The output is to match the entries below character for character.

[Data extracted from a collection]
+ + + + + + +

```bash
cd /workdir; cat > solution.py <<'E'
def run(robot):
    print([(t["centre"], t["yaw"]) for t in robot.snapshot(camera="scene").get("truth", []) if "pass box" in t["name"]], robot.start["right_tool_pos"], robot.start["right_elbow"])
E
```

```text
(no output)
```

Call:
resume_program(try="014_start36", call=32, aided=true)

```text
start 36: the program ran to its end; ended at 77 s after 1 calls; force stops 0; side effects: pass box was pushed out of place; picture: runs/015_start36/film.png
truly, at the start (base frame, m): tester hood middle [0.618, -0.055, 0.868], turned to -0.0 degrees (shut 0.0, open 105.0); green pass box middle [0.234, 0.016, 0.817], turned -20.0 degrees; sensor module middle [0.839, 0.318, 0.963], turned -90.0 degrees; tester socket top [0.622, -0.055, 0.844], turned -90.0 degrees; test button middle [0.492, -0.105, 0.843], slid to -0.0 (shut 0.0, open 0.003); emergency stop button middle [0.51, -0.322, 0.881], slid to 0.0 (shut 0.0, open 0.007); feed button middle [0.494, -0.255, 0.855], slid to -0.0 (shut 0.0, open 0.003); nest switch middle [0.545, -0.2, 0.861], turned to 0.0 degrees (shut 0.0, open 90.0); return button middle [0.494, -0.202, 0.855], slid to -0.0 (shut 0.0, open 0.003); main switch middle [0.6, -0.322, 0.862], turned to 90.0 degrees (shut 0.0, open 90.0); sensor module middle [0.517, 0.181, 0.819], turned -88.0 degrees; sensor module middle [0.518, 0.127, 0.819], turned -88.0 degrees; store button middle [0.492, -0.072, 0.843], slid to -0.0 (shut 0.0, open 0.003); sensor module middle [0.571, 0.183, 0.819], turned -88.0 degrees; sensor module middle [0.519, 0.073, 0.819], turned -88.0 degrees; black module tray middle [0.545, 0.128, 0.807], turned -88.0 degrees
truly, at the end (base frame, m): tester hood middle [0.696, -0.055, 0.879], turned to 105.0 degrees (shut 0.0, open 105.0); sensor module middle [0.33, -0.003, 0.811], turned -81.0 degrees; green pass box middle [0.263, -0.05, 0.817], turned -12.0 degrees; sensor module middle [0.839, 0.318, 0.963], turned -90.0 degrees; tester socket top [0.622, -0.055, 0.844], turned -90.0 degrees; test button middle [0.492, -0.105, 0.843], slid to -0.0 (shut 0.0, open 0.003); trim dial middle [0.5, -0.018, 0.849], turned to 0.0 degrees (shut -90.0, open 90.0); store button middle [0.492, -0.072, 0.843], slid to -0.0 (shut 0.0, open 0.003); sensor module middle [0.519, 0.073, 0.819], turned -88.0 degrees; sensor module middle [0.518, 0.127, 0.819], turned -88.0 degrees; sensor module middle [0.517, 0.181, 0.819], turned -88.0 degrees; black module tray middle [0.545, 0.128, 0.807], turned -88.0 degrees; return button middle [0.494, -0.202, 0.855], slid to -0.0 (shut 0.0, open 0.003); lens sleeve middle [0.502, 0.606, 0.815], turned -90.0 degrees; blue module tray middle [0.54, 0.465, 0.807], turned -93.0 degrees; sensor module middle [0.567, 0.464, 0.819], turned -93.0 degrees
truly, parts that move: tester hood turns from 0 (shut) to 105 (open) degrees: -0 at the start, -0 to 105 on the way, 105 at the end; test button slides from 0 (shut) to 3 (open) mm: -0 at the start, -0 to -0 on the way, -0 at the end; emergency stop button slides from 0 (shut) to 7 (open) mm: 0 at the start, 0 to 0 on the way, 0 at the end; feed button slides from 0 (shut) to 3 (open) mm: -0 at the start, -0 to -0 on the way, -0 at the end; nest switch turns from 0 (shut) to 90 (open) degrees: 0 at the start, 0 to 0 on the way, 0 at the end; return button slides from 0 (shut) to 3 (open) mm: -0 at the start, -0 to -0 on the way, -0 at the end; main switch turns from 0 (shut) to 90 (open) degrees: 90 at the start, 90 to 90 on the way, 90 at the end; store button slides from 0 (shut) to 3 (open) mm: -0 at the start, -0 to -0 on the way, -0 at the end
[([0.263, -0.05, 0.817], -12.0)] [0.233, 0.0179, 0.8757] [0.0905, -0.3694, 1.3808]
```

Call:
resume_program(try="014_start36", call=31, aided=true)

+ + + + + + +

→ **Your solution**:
```bash
cd /workdir; cat > solution.py <<'E'
def run(robot):
    print([(t["centre"], t["yaw"]) for t in robot.snapshot(camera="scene").get("truth", []) if "pass box" in t["name"]], robot.start["right_tool_pos"], robot.start["right_elbow"])
E
```

```text
(no output)
```

Call:
resume_program(try="014_start36", call=32, aided=true)

```text
start 36: the program ran to its end; ended at 77 s after 1 calls; force stops 0; side effects: pass box was pushed out of place; picture: runs/015_start36/film.png
truly, at the start (base frame, m): tester hood middle [0.618, -0.055, 0.868], turned to -0.0 degrees (shut 0.0, open 105.0); green pass box middle [0.234, 0.016, 0.817], turned -20.0 degrees; sensor module middle [0.839, 0.318, 0.963], turned -90.0 degrees; tester socket top [0.622, -0.055, 0.844], turned -90.0 degrees; test button middle [0.492, -0.105, 0.843], slid to -0.0 (shut 0.0, open 0.003); emergency stop button middle [0.51, -0.322, 0.881], slid to 0.0 (shut 0.0, open 0.007); feed button middle [0.494, -0.255, 0.855], slid to -0.0 (shut 0.0, open 0.003); nest switch middle [0.545, -0.2, 0.861], turned to 0.0 degrees (shut 0.0, open 90.0); return button middle [0.494, -0.202, 0.855], slid to -0.0 (shut 0.0, open 0.003); main switch middle [0.6, -0.322, 0.862], turned to 90.0 degrees (shut 0.0, open 90.0); sensor module middle [0.517, 0.181, 0.819], turned -88.0 degrees; sensor module middle [0.518, 0.127, 0.819], turned -88.0 degrees; store button middle [0.492, -0.072, 0.843], slid to -0.0 (shut 0.0, open 0.003); sensor module middle [0.571, 0.183, 0.819], turned -88.0 degrees; sensor module middle [0.519, 0.073, 0.819], turned -88.0 degrees; black module tray middle [0.545, 0.128, 0.807], turned -88.0 degrees
truly, at the end (base frame, m): tester hood middle [0.696, -0.055, 0.879], turned to 105.0 degrees (shut 0.0, open 105.0); sensor module middle [0.33, -0.003, 0.811], turned -81.0 degrees; green pass box middle [0.263, -0.05, 0.817], turned -12.0 degrees; sensor module middle [0.839, 0.318, 0.963], turned -90.0 degrees; tester socket top [0.622, -0.055, 0.844], turned -90.0 degrees; test button middle [0.492, -0.105, 0.843], slid to -0.0 (shut 0.0, open 0.003); trim dial middle [0.5, -0.018, 0.849], turned to 0.0 degrees (shut -90.0, open 90.0); store button middle [0.492, -0.072, 0.843], slid to -0.0 (shut 0.0, open 0.003); sensor module middle [0.519, 0.073, 0.819], turned -88.0 degrees; sensor module middle [0.518, 0.127, 0.819], turned -88.0 degrees; sensor module middle [0.517, 0.181, 0.819], turned -88.0 degrees; black module tray middle [0.545, 0.128, 0.807], turned -88.0 degrees; return button middle [0.494, -0.202, 0.855], slid to -0.0 (shut 0.0, open 0.003); lens sleeve middle [0.502, 0.606, 0.815], turned -90.0 degrees; blue module tray middle [0.54, 0.465, 0.807], turned -93.0 degrees; sensor module middle [0.567, 0.464, 0.819], turned -93.0 degrees
truly, parts that move: tester hood turns from 0 (shut) to 105 (open) degrees: -0 at the start, -0 to 105 on the way, 105 at the end; test button slides from 0 (shut) to 3 (open) mm: -0 at the start, -0 to -0 on the way, -0 at the end; emergency stop button slides from 0 (shut) to 7 (open) mm: 0 at the start, 0 to 0 on the way, 0 at the end; feed button slides from 0 (shut) to 3 (open) mm: -0 at the start, -0 to -0 on the way, -0 at the end; nest switch turns from 0 (shut) to 90 (open) degrees: 0 at the start, 0 to 0 on the way, 0 at the end; return button slides from 0 (shut) to 3 (open) mm: -0 at the start, -0 to -0 on the way, -0 at the end; main switch turns from 0 (shut) to 90 (open) degrees: 90 at the start, 90 to 90 on the way, 90 at the end; store button slides from 0 (shut) to 3 (open) mm: -0 at the start, -0 to -0 on the way, -0 at the end
[([0.263, -0.05, 0.817], -12.0)] [0.233, 0.0179, 0.8757] [0.0905, -0.3694, 1.3808]
```

Call:
resume_program(try="014_start36", call=31, aided=true)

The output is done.